Screening and functional verification of genes related to meat-quality traits can improve meat quality. MRFs are regulators within the sarcomere, and their main function is to regulate the proliferation and hypertrophy [53]. During the whole muscle cell cycle, MRFs first regulate the activation and development of muscle cells through myf5 and myoD, and then initiate the cell differentiation and fusion process by myog and MRF4/Myf6 [54]. The MSTN inhibits skeletal muscle growth and development in vertebrates (including bony animals) [55], but also leads to fat accumulation [56]. In the current investigation, the expression levels of myf5, myf6, and MSTN in the HCN group were downregulated compared with the HC group, so we speculated that a high-carbohydrate diet could promote myoblast proliferation and differentiation but would lead to fat accumulation.
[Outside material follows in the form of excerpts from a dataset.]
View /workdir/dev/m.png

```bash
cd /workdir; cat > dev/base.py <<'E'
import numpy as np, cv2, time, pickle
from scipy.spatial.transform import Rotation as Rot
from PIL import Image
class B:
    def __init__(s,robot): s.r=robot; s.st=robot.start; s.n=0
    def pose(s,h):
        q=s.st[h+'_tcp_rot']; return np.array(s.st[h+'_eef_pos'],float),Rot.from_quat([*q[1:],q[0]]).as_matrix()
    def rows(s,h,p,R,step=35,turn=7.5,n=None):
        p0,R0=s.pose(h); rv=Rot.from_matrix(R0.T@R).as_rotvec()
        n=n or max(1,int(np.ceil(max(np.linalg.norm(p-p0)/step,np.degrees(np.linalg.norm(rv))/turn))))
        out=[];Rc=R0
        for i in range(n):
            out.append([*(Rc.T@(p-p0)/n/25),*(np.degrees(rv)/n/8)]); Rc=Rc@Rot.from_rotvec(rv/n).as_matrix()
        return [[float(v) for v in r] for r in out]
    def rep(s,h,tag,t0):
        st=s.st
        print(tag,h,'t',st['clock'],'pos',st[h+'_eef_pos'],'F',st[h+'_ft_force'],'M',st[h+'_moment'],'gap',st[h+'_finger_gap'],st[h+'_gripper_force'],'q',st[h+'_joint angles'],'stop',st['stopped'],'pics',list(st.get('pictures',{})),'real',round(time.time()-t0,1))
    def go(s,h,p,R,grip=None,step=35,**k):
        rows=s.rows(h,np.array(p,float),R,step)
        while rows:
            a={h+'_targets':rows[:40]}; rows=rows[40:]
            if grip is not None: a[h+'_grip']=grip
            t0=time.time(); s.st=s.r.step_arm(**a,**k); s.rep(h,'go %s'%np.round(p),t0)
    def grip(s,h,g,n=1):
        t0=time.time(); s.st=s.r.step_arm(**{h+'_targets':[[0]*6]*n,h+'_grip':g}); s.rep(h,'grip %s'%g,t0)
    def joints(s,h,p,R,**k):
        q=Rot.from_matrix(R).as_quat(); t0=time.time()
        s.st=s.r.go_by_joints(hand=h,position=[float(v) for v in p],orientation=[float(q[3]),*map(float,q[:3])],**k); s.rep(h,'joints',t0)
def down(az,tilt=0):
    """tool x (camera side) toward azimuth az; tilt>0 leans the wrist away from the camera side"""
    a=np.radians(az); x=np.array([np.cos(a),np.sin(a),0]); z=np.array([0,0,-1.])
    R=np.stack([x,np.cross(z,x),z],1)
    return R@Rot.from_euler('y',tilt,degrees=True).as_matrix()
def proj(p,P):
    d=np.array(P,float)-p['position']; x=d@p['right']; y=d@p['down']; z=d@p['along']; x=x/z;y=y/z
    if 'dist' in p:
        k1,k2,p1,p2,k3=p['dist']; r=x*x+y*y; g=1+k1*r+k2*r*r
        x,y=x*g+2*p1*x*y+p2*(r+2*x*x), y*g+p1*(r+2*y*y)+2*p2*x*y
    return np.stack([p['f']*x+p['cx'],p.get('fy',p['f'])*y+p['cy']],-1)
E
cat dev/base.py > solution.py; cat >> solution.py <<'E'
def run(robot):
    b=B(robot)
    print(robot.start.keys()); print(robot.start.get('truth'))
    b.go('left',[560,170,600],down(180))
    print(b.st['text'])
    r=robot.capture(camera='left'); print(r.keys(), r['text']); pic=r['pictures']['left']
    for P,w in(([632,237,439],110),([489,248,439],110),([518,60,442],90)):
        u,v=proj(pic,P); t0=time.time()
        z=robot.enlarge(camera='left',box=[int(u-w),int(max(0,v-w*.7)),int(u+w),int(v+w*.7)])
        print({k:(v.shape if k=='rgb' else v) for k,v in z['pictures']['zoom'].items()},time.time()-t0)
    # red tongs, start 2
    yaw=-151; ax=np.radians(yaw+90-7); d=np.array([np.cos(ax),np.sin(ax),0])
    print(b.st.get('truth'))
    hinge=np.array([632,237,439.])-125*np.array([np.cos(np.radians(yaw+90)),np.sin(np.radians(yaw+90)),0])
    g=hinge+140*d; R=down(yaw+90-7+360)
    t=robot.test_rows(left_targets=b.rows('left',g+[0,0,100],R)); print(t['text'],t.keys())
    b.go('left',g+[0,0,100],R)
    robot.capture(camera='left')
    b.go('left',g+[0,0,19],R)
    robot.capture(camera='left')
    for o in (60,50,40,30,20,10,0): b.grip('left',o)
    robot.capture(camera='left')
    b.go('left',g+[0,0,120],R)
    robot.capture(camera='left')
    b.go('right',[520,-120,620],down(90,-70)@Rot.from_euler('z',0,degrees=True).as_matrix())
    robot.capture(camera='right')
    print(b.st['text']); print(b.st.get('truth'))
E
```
Although the supplementation of nano-curcumin did not significantly affect muscle growth, it reduced fat accumulation, which was consistent with the outcomes of muscle nutrient content.

5. Conclusions

Based on the results, the consumption of a high-carbohydrate diet by largemouth bass promotes the proliferation and differentiation of muscle fiber but can increase bitterness. In contrast, the addition of nano-curcumin to a high-carbohydrate diet improved its nutritional value and meat quality by increasing muscle flavor, WHC, and tenderness, and by reducing fat deposition and oxidative damage to muscle.